Promoting access to these groundbreaking therapies is not without its challenges. Decision-makers and clinicians may have doubts over a new therapy's effectiveness, while novel therapies also may be disruptive to health systems due, for example, to issues such as high up-front costs or even the potential to cure rather than treat an illness. To resolve cost issues, we should look at 'managed entry agreements'.
These can be employed to peg the reimbursement of a therapy to a monitoring programme where data is collected continuously from patients that can confirm the long-term value of a treatment.
Replacing a lifetime supply of medicines with one, highly advanced and high-cost intervention at a single point in time may also pose challenges. Health policymakers and healthcare managers, together with industry, are keen to find new solutions where older ones are no longer fit for purpose.
It is also fundamentally important to agree ways in which R&D can be supported. Bringing innovative medicines that are safe and efficient is a long, complex, risky and costly process that requires industry to invest billions of euros.

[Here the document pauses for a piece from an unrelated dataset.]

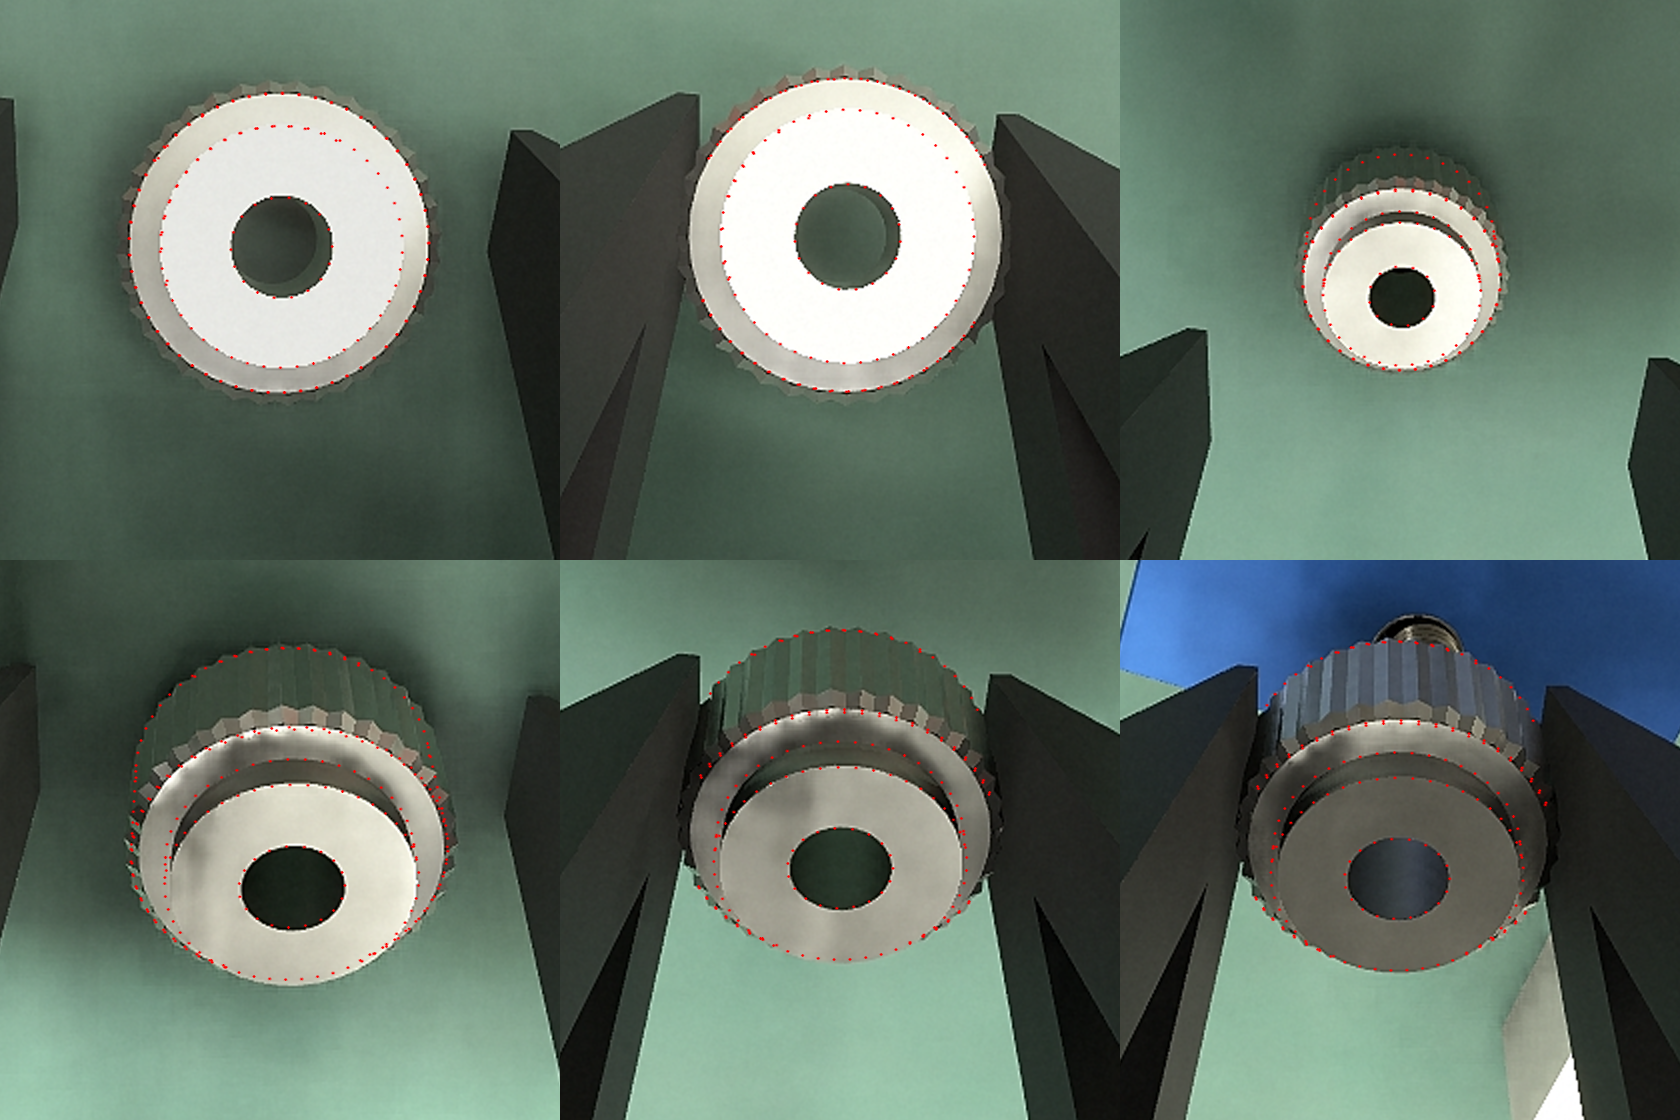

Existing pharmaceutical incentives have enabled the research and development of today's therapies and will lead to the cures of tomorrow. They are a fundamental ingredient to developing solutions to patients' unmet needs and represent the foundation on which basic science can be turned into new treatments.
Despite these challenges, there are many reasons to be optimistic about the future of healthcare in Europe. With over 7000 medicines in development, an exciting new wave of innovation is set to play a vital role in addressing future challenges.
Realising this potential will require stakeholders to work together to foster an environment that supports the kind of innovation that can continue to transform the lives of patients.